Tuesday, February 26, 2019

Peter Tork, 1942--2019


It's always sad to note the passing of a musician/actor/artist you've admired all your life, and this is no different.

I've been a Monkees fan since I saw reruns of the series on UHF TV as a very young child, and my love for them was solidified when they reunited in 1986. I was fortunate to attend their tour date at Veterans Stadium here in Philadelphia, and my friends and I were inspired to dive deep into their albums that were reissued at that time. We were forever hooked. And it was clear to me even then that Peter Tork, despite being the quiet "dummy" of the band, was the most talented musician.

My respect for him grew as I matured, and I was blown away by his talent back in 2011 when I saw the band on tour again. I'm glad I got to see him again one more time. Now that he is gone, I will hold those memories even closer than before.

Here is a small sample of his best work, both as a singer and songwriter. Rest in peace, Peter.



Thursday, February 14, 2019

The Muppet Valentine Show on the Advent Calendar House Podcast!

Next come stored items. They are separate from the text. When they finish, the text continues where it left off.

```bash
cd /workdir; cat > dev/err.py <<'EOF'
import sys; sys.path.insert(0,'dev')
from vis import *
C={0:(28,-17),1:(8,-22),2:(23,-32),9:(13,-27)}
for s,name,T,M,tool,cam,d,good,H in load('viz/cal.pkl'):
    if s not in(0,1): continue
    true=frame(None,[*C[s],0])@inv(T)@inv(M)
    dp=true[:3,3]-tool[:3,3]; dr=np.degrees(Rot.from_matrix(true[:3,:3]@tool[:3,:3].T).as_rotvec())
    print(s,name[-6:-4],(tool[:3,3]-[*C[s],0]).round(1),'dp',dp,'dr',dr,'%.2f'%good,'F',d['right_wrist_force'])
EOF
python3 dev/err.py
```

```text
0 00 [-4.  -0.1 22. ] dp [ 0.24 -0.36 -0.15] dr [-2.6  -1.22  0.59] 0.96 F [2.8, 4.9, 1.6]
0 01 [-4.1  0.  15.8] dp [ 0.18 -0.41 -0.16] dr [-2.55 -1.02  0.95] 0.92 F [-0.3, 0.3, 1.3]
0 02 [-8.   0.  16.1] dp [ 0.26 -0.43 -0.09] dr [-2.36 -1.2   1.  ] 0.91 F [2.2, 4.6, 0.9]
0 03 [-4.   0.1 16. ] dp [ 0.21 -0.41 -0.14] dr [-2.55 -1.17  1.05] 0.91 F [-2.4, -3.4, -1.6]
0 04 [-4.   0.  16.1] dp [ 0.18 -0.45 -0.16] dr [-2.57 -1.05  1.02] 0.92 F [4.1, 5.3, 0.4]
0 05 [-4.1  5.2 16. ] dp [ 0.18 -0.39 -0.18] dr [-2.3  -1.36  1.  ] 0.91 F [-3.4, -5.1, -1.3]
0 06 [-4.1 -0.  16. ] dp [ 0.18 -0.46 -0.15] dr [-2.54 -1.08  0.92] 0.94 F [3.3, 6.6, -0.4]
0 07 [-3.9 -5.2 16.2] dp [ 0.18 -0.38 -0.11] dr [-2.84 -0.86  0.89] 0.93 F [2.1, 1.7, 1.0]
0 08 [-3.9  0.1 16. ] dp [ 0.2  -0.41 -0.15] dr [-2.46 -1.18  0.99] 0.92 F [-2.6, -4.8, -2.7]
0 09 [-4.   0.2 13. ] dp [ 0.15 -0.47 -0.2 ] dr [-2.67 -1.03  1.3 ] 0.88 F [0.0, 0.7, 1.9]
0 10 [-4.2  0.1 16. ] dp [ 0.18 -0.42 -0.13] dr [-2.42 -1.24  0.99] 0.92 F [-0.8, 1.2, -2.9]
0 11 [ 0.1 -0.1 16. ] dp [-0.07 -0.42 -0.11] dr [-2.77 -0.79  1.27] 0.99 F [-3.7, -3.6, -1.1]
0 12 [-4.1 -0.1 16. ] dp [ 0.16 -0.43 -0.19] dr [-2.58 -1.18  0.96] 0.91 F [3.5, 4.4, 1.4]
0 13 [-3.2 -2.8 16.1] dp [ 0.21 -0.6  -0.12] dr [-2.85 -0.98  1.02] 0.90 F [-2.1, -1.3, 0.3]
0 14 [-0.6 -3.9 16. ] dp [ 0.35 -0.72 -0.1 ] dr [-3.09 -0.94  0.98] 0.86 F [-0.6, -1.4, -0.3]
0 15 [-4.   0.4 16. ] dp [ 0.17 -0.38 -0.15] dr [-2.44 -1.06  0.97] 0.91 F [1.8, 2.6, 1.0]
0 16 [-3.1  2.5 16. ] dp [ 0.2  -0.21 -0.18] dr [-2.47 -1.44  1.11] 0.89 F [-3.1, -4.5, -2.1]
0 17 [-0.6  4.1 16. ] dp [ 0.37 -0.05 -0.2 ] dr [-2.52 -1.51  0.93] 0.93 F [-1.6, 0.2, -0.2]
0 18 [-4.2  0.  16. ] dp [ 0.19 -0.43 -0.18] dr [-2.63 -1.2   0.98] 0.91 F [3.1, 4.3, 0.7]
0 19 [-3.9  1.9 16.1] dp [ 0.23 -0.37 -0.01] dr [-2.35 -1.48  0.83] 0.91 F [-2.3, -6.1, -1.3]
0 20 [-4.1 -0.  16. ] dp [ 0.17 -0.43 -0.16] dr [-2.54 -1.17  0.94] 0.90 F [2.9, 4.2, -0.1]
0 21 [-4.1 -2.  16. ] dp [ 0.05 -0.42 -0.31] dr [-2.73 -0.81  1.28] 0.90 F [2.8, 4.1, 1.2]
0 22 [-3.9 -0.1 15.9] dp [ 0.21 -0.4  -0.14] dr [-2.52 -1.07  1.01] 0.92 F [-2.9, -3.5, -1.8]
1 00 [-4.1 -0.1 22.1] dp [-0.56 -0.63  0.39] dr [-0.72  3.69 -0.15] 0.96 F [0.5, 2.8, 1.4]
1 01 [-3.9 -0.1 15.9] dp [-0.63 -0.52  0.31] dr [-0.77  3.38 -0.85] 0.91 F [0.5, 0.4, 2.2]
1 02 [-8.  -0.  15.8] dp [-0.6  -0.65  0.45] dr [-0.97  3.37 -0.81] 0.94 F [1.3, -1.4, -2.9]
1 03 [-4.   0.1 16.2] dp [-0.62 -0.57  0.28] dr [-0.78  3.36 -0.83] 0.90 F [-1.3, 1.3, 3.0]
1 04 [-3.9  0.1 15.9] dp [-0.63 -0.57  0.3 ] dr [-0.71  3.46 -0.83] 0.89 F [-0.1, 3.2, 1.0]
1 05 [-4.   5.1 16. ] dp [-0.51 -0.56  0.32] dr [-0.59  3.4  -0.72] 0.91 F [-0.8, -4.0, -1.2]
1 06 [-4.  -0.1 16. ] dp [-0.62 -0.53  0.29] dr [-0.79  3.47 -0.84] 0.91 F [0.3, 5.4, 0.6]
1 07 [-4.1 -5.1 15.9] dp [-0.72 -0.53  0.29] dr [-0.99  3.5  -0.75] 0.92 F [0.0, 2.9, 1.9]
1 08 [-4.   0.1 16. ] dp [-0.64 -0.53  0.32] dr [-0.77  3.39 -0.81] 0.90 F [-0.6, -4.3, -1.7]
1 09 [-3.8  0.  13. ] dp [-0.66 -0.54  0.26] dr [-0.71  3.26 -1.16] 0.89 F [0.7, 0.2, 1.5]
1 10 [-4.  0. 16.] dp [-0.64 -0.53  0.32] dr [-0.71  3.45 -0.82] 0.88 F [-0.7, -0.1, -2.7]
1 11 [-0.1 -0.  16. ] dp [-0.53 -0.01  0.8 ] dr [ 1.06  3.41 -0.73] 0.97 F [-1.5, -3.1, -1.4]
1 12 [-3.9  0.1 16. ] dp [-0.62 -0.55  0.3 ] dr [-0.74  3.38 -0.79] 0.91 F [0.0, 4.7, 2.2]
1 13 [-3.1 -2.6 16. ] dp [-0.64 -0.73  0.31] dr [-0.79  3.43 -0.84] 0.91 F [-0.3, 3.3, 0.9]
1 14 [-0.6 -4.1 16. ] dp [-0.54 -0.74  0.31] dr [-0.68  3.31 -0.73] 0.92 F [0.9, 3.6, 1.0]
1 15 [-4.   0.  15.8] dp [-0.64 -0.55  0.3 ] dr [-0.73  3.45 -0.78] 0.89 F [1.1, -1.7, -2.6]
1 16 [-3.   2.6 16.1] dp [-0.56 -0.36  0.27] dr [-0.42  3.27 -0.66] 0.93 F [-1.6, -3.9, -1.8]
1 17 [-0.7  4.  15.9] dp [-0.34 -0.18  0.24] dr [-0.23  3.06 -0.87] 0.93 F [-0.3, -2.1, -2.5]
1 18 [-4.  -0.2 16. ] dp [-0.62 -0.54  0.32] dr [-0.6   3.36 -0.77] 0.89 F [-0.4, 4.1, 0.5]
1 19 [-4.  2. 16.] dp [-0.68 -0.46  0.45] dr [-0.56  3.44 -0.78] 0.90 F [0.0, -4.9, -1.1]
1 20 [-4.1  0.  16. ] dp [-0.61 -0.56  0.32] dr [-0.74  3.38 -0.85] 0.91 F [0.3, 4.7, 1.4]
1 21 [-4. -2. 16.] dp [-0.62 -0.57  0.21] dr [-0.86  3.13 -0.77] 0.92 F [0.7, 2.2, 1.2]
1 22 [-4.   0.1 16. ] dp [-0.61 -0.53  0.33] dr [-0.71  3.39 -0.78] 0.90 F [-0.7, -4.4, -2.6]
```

Hello everyone, Happy Valentine's Day!

I have a great way for you to celebrate this lovely day--by listening to me and two other fine folks discuss an obscure Muppets special!

Last month, I was lucky enough to be invited to participate in an episode of the Advent Calendar House podcast, which discusses classic Christmas TV specials and movies, with occasional forays into other holidays. This time, Valentine's Day is a foray!

Podcast host Mike Westfall and guest Joey O and I discuss 1974's The Muppet Valentine Show, a special that doubled as a pilot for The Muppet Show. The special is quite different from the celebrational, Muppetational program we all know and love. You can check out the special on YouTube here, and listen to the podcast below!



Enjoy! And thanks once again to Mike for allowing me on the show. Thanks Mike! Happy Back to the Future Day!




Tuesday, January 22, 2019

Goffin/King Demos of Monkees Songs



This past weekend, my daughter and I enjoyed seeing the touring version of the Broadway musical Beautiful: The Carole King Musical. One of the many great songs co-written by King featured in the show is "Pleasant Valley Sunday," made famous by the Monkees. However, although that's the biggest hit written by the duo to be performed by the band, the Monkees recorded several other great songs by Gerry Goffin and King. Here are a few examples, with demos recorded by King featured first, followed by the Monkees' final version.

From the band's debut album, here is "Take a Giant Step." First is a country/western style demo by King, followed by a psychedelic folk fusion by the Monkees.





Next is "Sometime in the Morning," featured on the band's sophomore album More of the Monkees. Due to the swiftness in which the album was released and the impressiveness of King's demo, producers simply added Mickey Dolenz's vocal over King's recording.




Finally, a departure from the usual Goffin/King style, the heavily psychedelic ode "The Porpoise Song," written and recorded for the Monkees' movie Head. I love the Latin phrase King throws on at the beginning and end of her demo.




This isn't the first time I shared a Goffin/King demo of a Monkees song. You can check out King's demo for Pleasant Valley Sunday here.

Demos like this help music fans really appreciate the evolution of a song from first writing to final production. The twists and turns a song takes during this process is fascinating to me. I hope it is for you too.

Thanks!


Sunday, January 6, 2019

Dick Van Dyke and the Peanuts Gang, CBS On The Air (1978)



Hello everyone, Happy New Year!

After a couple weeks' break for the holidays, I'm back, at least for this post. Things may be slow this month as I continue to get back into the swing of things, but I will be back full time soon.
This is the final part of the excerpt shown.